The Year in Music: North America 2002
By Leslie Kandell
Hooray for Hollywood: Classical composers win Academy Awards, and film music arrives in the concert hall. Maazel to New York. Eschenbach to Philly, which celebrated its centennial and at year's end finally moved into a new hall. The music world mourns the loss of Isaac Stern, savior of Carnegie Hall.
- "And the Oscar for best film score goes to...Tan Dun for Crouching Tiger, Hidden Dragon!" (Wild applause for, who? A Chinese composer whose soundtrack soloist was the better-known Yo-Yo Ma.) In parallel with Ma's extended performance project, "The Silk Road," Tan notated ancient silk-road tunes in Western style for the film's star-power cellist. Hans Zimmer's shrewd score to Gladiator, which quotes from The Planets and Götterdämmerung (as have others before him), was also nominated. Is this a trend in the making? "I see boundaries being crossed," observed Tan in his acceptance speech, alluding to John Corigliano's 1999 Oscar for his score to The Red Violin.
Hooray for Hollywood: Classical composers win Academy Awards, and film music arrives in the concert hall. Styles merge too: What's that playing on the radio-is it Richard Strauss or Superman? A Carnegie Hall concert by the American Composers Orchestra, called "Hollywood," included Miklós Rózsa's Spellbound Concerto and excerpts from David Raksin's score for The Bad and the Beautiful and Dimitri Tiomkin's The Thing. John Williams, film composer supreme, was artist-in-residence at Tanglewood-a revealing choice for a venerated classical music institution. Psycho is in: The plucky little EOS Orchestra cobbled together an entire program of Bernard Herrmann, called "More Than the Movies."
Film director Bruce Beresford hadn't even heard of Alma Mahler's music before making Bride of the Wind. This film was a decorative flop, and no one was afraid to say so, but it ends with Renée Fleming singing Alma's songs, accompanied by Jean-Yves Thibaudet. James Conlon, insightfully noting listeners' apprehensions about classical music and confident responses to film, said, "Film is our art, made in our time. We have no baggage about expressing opinions."
Opera
From Seattle to Savannah, anything by Verdi was called a tribute to his death centenary. Most houses produced at least one opera, and some smaller companies went for lesser-known Verdi, but that's business as usual. The Metropolitan Opera presented Un Ballo in Maschera, Aida, La Traviata, Il Trovatore, and Nabucco. The New York Grand Opera completed a first-ever full cycle in Central Park, for which Vincent La Selva received a Guinness Book of Records award.

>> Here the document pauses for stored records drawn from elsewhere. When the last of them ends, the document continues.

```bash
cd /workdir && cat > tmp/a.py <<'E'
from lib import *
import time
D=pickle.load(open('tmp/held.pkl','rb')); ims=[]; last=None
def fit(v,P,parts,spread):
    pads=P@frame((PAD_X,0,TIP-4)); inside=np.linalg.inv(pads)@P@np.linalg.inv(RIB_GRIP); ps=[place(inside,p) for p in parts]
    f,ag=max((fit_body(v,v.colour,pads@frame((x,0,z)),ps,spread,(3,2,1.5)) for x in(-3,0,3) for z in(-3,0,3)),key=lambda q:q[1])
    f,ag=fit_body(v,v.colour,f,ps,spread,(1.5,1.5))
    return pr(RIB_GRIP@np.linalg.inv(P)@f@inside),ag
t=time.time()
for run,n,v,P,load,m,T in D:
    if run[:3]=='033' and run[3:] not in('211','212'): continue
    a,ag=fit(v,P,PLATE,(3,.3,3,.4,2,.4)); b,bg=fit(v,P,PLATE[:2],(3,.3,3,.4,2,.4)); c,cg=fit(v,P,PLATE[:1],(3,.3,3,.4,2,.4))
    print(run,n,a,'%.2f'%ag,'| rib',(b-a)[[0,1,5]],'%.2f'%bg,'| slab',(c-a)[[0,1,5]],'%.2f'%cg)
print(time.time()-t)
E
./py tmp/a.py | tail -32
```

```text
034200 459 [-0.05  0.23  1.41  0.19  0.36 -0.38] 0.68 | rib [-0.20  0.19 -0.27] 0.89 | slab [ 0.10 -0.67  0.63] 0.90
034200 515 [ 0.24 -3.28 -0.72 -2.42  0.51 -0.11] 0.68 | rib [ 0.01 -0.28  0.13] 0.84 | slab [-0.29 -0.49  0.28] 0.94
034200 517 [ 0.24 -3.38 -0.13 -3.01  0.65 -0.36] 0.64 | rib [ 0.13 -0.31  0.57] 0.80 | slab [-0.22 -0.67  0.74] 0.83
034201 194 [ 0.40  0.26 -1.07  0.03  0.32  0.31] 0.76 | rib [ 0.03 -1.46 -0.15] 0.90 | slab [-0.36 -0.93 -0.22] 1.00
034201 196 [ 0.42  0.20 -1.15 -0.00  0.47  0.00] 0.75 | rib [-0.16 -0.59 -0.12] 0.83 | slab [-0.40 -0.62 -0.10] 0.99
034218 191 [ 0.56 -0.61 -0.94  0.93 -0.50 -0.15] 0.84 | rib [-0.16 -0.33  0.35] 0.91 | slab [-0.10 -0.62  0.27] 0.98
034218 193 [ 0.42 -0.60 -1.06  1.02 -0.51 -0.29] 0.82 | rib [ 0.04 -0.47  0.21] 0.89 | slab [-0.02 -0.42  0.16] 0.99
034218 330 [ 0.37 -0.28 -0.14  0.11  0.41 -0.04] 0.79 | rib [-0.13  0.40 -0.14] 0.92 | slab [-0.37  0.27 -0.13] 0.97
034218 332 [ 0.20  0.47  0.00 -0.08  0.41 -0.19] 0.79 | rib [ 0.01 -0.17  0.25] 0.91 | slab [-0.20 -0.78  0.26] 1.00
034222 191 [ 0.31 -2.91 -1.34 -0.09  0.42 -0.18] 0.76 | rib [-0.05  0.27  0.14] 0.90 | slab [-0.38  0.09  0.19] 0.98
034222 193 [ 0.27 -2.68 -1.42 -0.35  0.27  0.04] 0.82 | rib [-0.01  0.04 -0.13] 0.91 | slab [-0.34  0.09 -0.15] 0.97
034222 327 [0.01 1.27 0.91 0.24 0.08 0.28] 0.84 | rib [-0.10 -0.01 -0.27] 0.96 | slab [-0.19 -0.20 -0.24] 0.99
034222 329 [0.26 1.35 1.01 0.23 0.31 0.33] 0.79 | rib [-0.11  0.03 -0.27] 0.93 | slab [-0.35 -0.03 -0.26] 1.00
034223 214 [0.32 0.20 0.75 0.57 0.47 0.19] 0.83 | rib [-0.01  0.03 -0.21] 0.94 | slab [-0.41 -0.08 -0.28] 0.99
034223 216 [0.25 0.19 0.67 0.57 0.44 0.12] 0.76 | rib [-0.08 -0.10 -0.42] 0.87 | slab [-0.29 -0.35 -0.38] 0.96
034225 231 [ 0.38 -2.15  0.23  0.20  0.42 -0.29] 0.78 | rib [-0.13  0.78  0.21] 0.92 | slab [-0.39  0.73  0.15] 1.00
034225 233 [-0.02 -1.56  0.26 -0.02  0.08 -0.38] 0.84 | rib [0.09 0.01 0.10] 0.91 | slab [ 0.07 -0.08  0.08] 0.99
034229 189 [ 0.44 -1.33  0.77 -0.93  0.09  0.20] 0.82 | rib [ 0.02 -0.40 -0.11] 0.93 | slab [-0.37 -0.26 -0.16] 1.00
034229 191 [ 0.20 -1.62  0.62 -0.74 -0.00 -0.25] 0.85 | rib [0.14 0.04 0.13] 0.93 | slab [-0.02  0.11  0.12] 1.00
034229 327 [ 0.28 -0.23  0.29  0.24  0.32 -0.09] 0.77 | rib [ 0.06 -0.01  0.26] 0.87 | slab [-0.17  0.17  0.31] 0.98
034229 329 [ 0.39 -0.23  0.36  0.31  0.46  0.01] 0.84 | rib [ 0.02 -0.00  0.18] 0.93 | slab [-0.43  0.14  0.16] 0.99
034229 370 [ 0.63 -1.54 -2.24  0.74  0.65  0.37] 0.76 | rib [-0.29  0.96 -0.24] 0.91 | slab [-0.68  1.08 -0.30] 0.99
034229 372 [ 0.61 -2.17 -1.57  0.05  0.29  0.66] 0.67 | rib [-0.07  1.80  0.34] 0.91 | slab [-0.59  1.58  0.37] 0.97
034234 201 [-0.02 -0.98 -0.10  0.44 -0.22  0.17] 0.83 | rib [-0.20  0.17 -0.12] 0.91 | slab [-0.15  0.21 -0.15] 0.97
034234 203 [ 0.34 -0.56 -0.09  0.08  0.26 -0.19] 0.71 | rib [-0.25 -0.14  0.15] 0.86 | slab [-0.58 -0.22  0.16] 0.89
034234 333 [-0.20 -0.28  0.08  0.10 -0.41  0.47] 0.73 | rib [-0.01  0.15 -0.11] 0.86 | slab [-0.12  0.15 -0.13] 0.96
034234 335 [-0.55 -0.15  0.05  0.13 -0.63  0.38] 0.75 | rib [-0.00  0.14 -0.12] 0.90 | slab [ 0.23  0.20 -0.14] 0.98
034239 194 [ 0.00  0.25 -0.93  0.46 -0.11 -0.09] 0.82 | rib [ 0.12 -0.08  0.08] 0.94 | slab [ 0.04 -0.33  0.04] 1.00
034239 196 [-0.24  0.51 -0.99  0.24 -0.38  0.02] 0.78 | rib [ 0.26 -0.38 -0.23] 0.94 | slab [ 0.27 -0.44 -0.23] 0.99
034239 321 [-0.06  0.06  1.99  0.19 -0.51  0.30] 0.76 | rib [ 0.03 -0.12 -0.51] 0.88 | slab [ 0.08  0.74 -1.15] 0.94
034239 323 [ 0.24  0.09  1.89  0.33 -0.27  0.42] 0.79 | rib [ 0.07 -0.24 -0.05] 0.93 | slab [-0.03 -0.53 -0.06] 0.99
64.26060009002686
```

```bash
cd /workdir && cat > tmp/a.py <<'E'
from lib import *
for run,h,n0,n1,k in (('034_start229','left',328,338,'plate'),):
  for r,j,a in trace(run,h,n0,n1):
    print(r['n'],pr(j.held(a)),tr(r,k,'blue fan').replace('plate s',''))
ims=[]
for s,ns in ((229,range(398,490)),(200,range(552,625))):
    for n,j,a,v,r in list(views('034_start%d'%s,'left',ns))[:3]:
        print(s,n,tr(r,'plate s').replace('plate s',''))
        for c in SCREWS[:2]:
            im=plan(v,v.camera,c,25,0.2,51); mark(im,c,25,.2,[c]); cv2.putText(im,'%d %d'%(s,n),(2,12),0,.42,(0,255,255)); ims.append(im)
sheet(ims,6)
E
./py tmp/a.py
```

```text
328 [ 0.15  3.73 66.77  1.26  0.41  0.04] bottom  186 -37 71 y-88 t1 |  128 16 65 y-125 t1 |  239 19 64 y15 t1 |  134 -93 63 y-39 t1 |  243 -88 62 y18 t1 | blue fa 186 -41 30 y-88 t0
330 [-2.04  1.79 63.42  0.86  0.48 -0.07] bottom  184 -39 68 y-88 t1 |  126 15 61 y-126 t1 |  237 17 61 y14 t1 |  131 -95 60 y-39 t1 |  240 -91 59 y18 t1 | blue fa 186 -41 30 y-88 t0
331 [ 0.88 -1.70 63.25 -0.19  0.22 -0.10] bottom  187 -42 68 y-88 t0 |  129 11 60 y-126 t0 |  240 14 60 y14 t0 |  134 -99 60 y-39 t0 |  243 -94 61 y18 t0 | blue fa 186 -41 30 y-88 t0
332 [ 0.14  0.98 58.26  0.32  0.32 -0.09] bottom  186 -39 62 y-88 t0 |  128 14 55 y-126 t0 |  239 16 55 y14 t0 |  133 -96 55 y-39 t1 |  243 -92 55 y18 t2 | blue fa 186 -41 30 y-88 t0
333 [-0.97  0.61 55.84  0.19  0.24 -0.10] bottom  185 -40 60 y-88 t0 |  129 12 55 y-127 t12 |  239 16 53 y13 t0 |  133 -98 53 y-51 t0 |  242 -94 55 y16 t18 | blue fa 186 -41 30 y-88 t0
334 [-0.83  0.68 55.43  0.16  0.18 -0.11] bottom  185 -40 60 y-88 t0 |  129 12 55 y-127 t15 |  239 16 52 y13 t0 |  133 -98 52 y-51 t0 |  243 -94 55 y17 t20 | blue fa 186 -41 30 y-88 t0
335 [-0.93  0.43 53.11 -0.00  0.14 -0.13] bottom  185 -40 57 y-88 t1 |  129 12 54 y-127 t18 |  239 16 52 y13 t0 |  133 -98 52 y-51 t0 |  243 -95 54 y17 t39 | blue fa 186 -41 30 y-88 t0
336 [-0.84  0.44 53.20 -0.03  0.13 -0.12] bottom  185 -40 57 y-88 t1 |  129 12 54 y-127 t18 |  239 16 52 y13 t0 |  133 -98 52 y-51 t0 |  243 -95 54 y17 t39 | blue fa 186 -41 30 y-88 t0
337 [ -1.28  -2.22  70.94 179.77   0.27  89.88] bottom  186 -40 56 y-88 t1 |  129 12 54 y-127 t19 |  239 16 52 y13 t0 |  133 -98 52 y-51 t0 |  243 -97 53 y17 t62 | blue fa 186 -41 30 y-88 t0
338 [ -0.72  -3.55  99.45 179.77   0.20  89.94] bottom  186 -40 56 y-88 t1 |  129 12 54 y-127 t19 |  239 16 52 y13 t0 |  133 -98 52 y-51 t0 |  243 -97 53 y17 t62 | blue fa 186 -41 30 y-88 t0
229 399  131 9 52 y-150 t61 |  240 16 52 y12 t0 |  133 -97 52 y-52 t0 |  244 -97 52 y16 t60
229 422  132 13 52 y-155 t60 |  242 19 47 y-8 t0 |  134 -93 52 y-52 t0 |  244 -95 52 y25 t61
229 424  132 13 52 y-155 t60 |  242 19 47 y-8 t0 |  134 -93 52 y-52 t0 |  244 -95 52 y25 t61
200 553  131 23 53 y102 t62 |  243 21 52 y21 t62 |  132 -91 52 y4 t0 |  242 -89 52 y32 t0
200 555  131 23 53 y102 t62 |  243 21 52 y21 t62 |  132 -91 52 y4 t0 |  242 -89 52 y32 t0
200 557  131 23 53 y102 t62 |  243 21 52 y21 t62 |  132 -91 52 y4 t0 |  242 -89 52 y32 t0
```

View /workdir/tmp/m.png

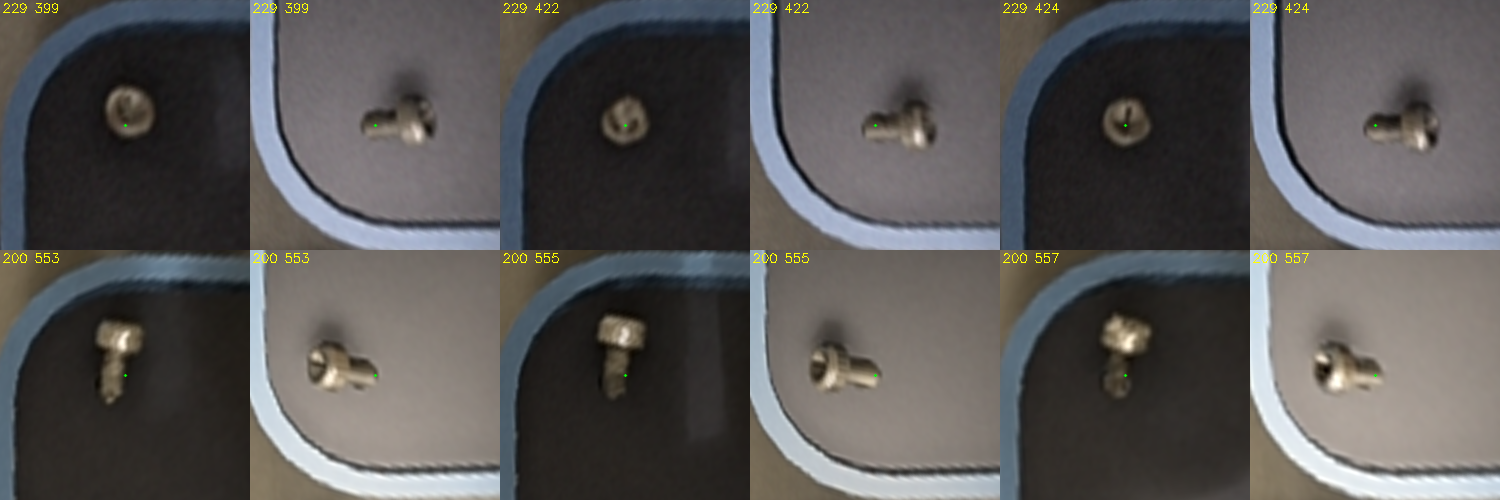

Outside of Verdi were Busoni's Doktor Faust and Prokofiev's The Gambler at the Met. Alan Woodrow, the Seattle Ring cycle's Siegfried, severed a leg muscle before Götterdämmerung, and sang from the sidelines while Richard Berkeley-Steele lip-synched. (By the third cycle, Berkeley-Steele had taken over the whole job.) Janácek's The Makropulos Case, brought to Brooklyn from Glyndebourne, had a brilliant, affecting Emilia in Anja Silja, while the Met revival had Catherine Malfitano. Houston Grand Opera revived Daniel Catán's Florencia en el Amazonas, based on writings of unrequited love by Gabriel García Márquez. Opera Festival of New Jersey risked Luigi Dallapiccola's Il Prigioniero, and Dominick Argento revised Miss Havisham's Fire for Opera Theater of Saint Louis. Plácido Domingo now holds the Metropolitan Opera record for performing on opening night, having sung 18 to date.
New Music
Charles Wuorinen was composer-in-residence at Tanglewood's Festival of Contemporary Music, where director Oliver Knussen emphasized connections rather than newness. Hence Jo Kondo's 1994 piece based on a Noh play, with a ritual dancer who brought Piero della Francesca to mind. Ma's long-term Silk Road Project commissions works celebrating musical connections among countries along the silk route from Europe to Asia. Also new: John Adams's oratorio, El Niño-the Nativity, not the weather pattern-sung by Paul Hilliard's Theater of Voices and staged by Peter Sellars in Paris, then San Francisco.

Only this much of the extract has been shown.